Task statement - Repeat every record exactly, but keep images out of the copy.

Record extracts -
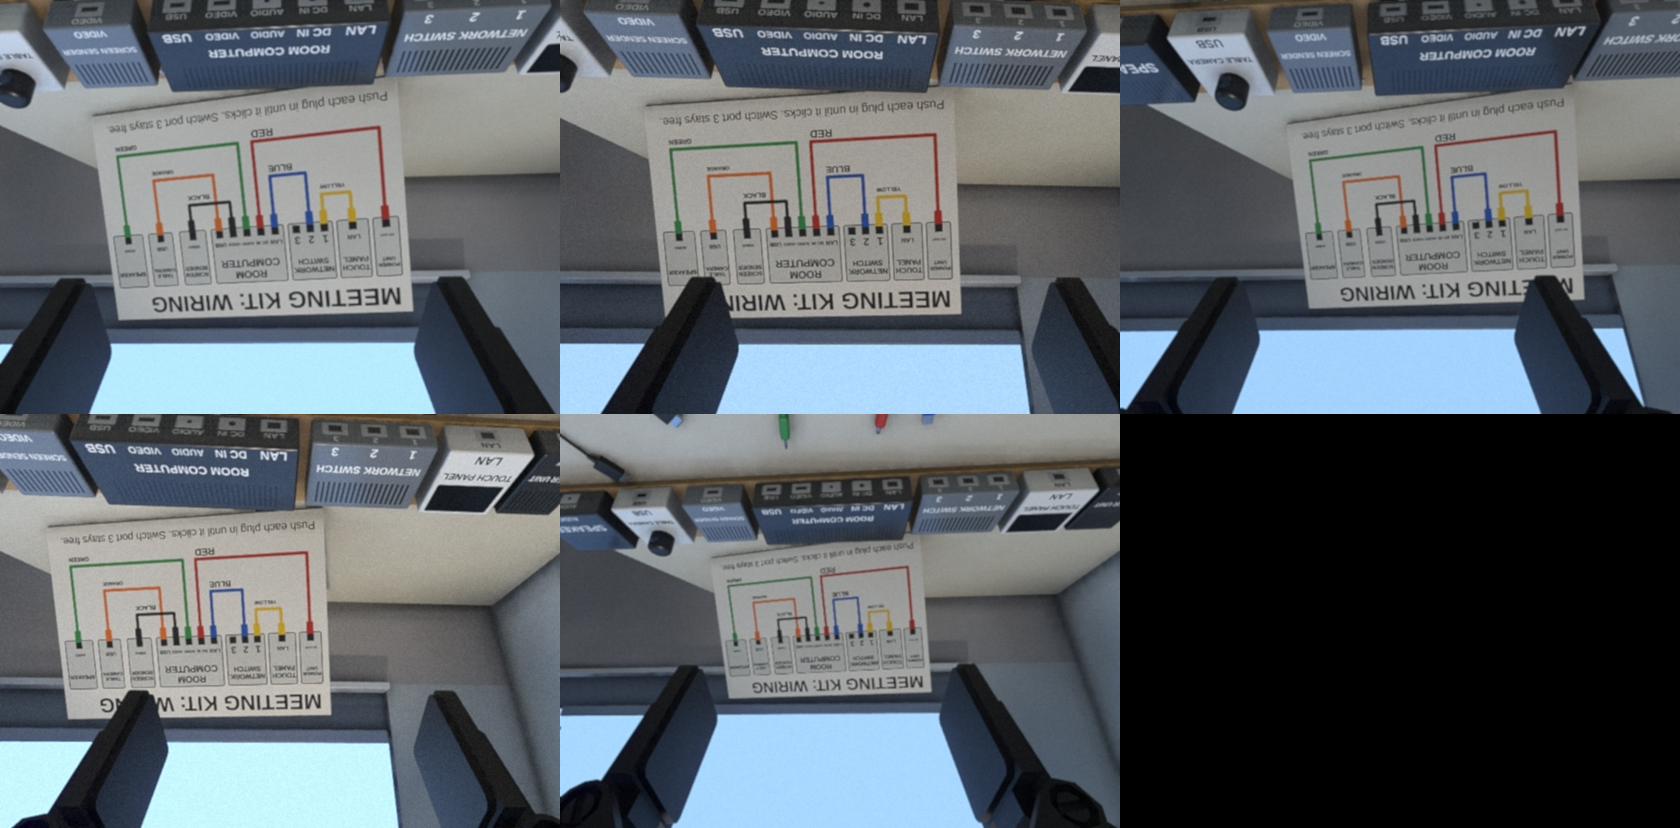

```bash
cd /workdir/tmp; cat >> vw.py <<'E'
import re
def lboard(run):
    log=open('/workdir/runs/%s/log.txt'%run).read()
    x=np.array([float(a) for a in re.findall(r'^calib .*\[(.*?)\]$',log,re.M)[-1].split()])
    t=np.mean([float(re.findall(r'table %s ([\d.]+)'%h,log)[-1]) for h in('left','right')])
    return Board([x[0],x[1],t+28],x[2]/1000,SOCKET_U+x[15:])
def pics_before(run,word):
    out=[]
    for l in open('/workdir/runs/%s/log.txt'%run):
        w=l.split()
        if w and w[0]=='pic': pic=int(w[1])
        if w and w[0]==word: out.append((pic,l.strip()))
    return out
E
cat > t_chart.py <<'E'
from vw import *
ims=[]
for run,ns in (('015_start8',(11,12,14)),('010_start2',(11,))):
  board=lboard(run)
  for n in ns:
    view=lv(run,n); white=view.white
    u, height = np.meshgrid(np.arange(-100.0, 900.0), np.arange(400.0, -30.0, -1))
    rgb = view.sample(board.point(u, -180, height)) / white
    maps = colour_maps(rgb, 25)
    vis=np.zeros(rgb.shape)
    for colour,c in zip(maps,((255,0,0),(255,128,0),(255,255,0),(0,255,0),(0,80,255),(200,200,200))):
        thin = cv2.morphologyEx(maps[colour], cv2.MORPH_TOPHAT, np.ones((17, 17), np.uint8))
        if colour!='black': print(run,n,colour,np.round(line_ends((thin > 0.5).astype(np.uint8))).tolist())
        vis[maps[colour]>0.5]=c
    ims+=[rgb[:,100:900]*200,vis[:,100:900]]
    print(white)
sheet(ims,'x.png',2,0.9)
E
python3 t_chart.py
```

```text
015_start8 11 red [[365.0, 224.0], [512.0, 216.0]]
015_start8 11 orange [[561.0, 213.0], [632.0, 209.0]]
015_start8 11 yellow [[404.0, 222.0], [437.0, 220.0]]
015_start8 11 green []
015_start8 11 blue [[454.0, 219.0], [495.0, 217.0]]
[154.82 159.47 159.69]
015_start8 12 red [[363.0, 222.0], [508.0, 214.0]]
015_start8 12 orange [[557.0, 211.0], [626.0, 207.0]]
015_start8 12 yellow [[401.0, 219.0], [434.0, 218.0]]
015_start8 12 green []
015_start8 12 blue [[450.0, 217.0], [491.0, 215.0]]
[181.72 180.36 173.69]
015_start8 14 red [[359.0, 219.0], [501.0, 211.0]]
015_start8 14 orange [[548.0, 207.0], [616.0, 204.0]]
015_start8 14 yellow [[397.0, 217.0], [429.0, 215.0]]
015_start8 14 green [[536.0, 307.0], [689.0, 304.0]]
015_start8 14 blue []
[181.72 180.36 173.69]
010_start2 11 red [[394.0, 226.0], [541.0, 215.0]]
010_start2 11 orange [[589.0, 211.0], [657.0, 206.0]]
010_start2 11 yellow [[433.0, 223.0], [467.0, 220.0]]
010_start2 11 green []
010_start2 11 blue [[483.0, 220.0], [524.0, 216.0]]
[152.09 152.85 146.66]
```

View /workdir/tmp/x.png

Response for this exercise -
```bash
cd /workdir/tmp; cat >> vw.py <<'E'
import re
def lboard(run):
    log=open('/workdir/runs/%s/log.txt'%run).read()
    x=np.array([float(a) for a in re.findall(r'^calib .*\[(.*?)\]$',log,re.M)[-1].split()])
    t=np.mean([float(re.findall(r'table %s ([\d.]+)'%h,log)[-1]) for h in('left','right')])
    return Board([x[0],x[1],t+28],x[2]/1000,SOCKET_U+x[15:])
def pics_before(run,word):
    out=[]
    for l in open('/workdir/runs/%s/log.txt'%run):
        w=l.split()
        if w and w[0]=='pic': pic=int(w[1])
        if w and w[0]==word: out.append((pic,l.strip()))
    return out
E
cat > t_chart.py <<'E'
from vw import *
ims=[]
for run,ns in (('015_start8',(11,12,14)),('010_start2',(11,))):
  board=lboard(run)
  for n in ns:
    view=lv(run,n); white=view.white
    u, height = np.meshgrid(np.arange(-100.0, 900.0), np.arange(400.0, -30.0, -1))
    rgb = view.sample(board.point(u, -180, height)) / white
    maps = colour_maps(rgb, 25)
    vis=np.zeros(rgb.shape)
    for colour,c in zip(maps,((255,0,0),(255,128,0),(255,255,0),(0,255,0),(0,80,255),(200,200,200))):
        thin = cv2.morphologyEx(maps[colour], cv2.MORPH_TOPHAT, np.ones((17, 17), np.uint8))
        if colour!='black': print(run,n,colour,np.round(line_ends((thin > 0.5).astype(np.uint8))).tolist())
        vis[maps[colour]>0.5]=c
    ims+=[rgb[:,100:900]*200,vis[:,100:900]]
    print(white)
sheet(ims,'x.png',2,0.9)
E
python3 t_chart.py
```

```text
015_start8 11 red [[365.0, 224.0], [512.0, 216.0]]
015_start8 11 orange [[561.0, 213.0], [632.0, 209.0]]
015_start8 11 yellow [[404.0, 222.0], [437.0, 220.0]]
015_start8 11 green []
015_start8 11 blue [[454.0, 219.0], [495.0, 217.0]]
[154.82 159.47 159.69]
015_start8 12 red [[363.0, 222.0], [508.0, 214.0]]
015_start8 12 orange [[557.0, 211.0], [626.0, 207.0]]
015_start8 12 yellow [[401.0, 219.0], [434.0, 218.0]]
015_start8 12 green []
015_start8 12 blue [[450.0, 217.0], [491.0, 215.0]]
[181.72 180.36 173.69]
015_start8 14 red [[359.0, 219.0], [501.0, 211.0]]
015_start8 14 orange [[548.0, 207.0], [616.0, 204.0]]
015_start8 14 yellow [[397.0, 217.0], [429.0, 215.0]]
015_start8 14 green [[536.0, 307.0], [689.0, 304.0]]
015_start8 14 blue []
[181.72 180.36 173.69]
010_start2 11 red [[394.0, 226.0], [541.0, 215.0]]
010_start2 11 orange [[589.0, 211.0], [657.0, 206.0]]
010_start2 11 yellow [[433.0, 223.0], [467.0, 220.0]]
010_start2 11 green []
010_start2 11 blue [[483.0, 220.0], [524.0, 216.0]]
[152.09 152.85 146.66]
```

View /workdir/tmp/x.png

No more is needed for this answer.